Many of us know someone who went to the hospital for one thing and ended up sick from something else entirely.
Nationwide about 250,000 people die every year from what doctors call preventable harm.
In recent years, hospitals have made progress setting standards and improving hygiene that reduces infection rates. But now, a team at Johns Hopkins Hospital in Baltimore has set its sights on creating a safer ICU for the future.
Hopkins has eight ICUs, and they are among the world's safest. Doctors and nurses follow all the best practices. Equipment is state-of-the-art. Infection rates are among the lowest in the country.
But even with all that, Hopkins ICU Nurse Rhonda Wyskiel says she’s not even sure about having her own father there. “I would never let my father be a patient without being here almost 100percent of the time,” she says.
Why would a nurse who’s worked on the unit since it opened 13 years ago feel like that?
Because mistakes are easy to make especially in the ICU.
Spend any time there and it’s pretty easy to see, actually hear, the chaos all around. There are beeps … and whirring … blasts of static … just a mix of sounds. And every one of those sounds is connected to something that is connected to someone.
A nurse monitors a critically ill patient.

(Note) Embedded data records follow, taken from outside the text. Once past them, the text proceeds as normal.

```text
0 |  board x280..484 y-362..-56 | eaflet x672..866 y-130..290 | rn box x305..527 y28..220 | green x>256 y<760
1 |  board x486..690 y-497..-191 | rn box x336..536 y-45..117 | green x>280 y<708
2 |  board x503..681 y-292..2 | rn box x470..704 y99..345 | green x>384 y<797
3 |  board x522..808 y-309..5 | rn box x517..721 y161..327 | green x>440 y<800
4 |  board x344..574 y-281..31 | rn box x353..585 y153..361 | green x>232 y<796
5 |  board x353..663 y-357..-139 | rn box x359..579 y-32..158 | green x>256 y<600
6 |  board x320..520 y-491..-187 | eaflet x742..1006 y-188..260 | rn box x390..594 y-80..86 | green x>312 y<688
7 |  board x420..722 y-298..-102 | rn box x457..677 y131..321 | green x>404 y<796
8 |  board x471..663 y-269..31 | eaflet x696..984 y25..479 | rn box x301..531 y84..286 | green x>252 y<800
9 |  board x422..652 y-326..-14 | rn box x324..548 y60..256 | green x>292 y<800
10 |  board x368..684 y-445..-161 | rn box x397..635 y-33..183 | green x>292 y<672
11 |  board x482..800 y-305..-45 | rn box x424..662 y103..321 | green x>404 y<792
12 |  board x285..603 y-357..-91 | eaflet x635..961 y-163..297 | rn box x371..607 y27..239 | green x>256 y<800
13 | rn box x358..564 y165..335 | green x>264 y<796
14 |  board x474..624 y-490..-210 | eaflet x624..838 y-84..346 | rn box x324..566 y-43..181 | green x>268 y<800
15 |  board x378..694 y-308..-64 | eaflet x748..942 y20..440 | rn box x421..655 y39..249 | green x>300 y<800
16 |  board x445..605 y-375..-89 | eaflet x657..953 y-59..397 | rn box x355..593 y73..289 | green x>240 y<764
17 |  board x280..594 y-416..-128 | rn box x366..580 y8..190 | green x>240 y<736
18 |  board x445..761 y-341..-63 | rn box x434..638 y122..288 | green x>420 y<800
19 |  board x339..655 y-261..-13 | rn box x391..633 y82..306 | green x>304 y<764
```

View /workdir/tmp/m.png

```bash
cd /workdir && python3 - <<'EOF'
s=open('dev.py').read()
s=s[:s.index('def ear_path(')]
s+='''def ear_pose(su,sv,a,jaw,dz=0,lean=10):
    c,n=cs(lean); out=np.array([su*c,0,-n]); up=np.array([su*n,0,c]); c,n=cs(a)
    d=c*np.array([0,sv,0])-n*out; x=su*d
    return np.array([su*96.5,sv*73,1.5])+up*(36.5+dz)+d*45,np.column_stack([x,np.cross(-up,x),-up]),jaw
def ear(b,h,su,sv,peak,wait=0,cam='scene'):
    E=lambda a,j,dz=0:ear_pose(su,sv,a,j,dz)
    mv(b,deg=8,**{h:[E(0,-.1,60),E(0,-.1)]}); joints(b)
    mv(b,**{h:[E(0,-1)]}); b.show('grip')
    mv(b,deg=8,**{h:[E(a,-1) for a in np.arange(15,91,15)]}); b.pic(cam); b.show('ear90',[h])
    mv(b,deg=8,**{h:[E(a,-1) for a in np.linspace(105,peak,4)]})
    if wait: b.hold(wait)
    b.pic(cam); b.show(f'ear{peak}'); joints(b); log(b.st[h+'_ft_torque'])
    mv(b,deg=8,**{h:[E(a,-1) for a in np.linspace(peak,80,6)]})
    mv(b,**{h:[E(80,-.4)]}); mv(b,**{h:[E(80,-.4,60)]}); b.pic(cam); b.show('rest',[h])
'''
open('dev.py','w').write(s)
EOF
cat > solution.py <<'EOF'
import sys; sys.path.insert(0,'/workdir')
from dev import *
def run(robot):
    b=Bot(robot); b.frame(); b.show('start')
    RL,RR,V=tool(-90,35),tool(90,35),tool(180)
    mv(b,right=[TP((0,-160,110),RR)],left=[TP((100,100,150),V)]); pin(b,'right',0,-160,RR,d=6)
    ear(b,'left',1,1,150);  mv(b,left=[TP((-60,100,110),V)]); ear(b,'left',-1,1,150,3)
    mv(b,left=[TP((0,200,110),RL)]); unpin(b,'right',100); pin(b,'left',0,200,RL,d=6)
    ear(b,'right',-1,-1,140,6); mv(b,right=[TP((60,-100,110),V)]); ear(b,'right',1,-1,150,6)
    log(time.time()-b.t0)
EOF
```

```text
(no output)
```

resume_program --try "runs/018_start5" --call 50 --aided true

But you know what …. it’s not happening.
Dr. Peter Pronovost is the Vice President of Patient Safety at Johns Hopkins, and a nationally known safety expert. “On average patients receive a little more than half of the therapies that they are supposed to. Half,” says the doctor.
Pronovost says part of the problem is that ICUs have so many machines, and doctors and nurses have so much to keep track of, they simply can’t keep up.
Just some of the many machines used to monitor patients in the ICU.
“I need a technology that synthesizes alarms so I’m not answering a false one every 92 seconds. I need a technology that makes it easy and efficient for me to do the right thing in medicine. Not think I’m going to remember 200 things,” says Pronovost.
Instead, clinicians are stuck with individual machines that do a great job gathering data but there’s no way to connect the dots. So things get missed and people die.
There’s the famous case of Rory Staunton, a 12-year-old boy from Queens who skinned himself playing basketball and died three days later.
Joe Kiani, who runs the medical device firm Masimo Corporation, says the pediatrician and the emergency room in New York couldn’t put the puzzle together. “They collected vital signs data, like his pulse rate, like his white blood cell count. But all that data was sitting there, but only unfortunately after the boy passed away did people understand, ‘oh, my god, this boy got septic,'” he says.
Preventable errors like that kill an estimated 250,000 people every year. Only cancer and heart disease are more deadly. Then there’s the cost, medical mistakes add up to more than $30 billion dollars a year.
The solution seems straight-forward -- create machines that talk to each and make it easier for ICU staff to access all that information in one place.
Kiani says that’s been a tough sell in his industry. “Frankly, I think for the most part it’s been greed,” he says.
Kiani says device makers have been mainly interested in selling more machines, rather than machines that do more.
Robert Wachter is a Professor of Medicine at the University of California, San Francisco. He says companies can no longer afford that approach. “I think all of the manufacturers have begun to recognize that they can’t continue to do what they are doing if the end result is unsafe care,” he says.
Which is to say they’ve gotten the message from guys like Hopkins’ Peter Pronovost.
“We won’t buy monitors and technologies that won’t link and share data. We need technologies that will help productivity rather than hurt it,” says Pronovost.
Last month, nearly two dozen hospitals and nine manufactures including industry giants GE and Draeger pledged to start working together.
And in the meantime the Johns Hopkins Applied Physics Laboratory is getting ready to roll out what’s known as EMERGE. Think of it as the iPad for the ICU -- a central location for patient information. With the tap of a finger medical staff can track what’s happening with patients and answer the most important questions.
“Who’s at risk for bad outcomes. What therapies should they get? Did they get them? And did they actually get well,” says Pronovost.
To bring EMERGE to life, Hopkins has a team with everyone from hospital executives to submarine engineers to front line ICU nurses like Rhonda Wyskiel.
Wyskiel says the whole goal is to let machines do what they do best -- organize information -- so doctors and nurses can do what they do best -- take care of patients.
Nurse Wyskiel understands perfectly what’s at stake. 10 years ago her mother died from an infection that she got in the ICU.
“What if I had gotten in there and touched there and made sure she was turned every two hours. And made sure her head abed was up 30 degrees? Maybe she wouldn’t have gotten infected if I had been there more,” she said.
Wyskiel says if EMERGE works -- it would give her back all the hours she now spends running from machine to machine, responding to non-stop alarms. All the more time to make sure her patients are safe.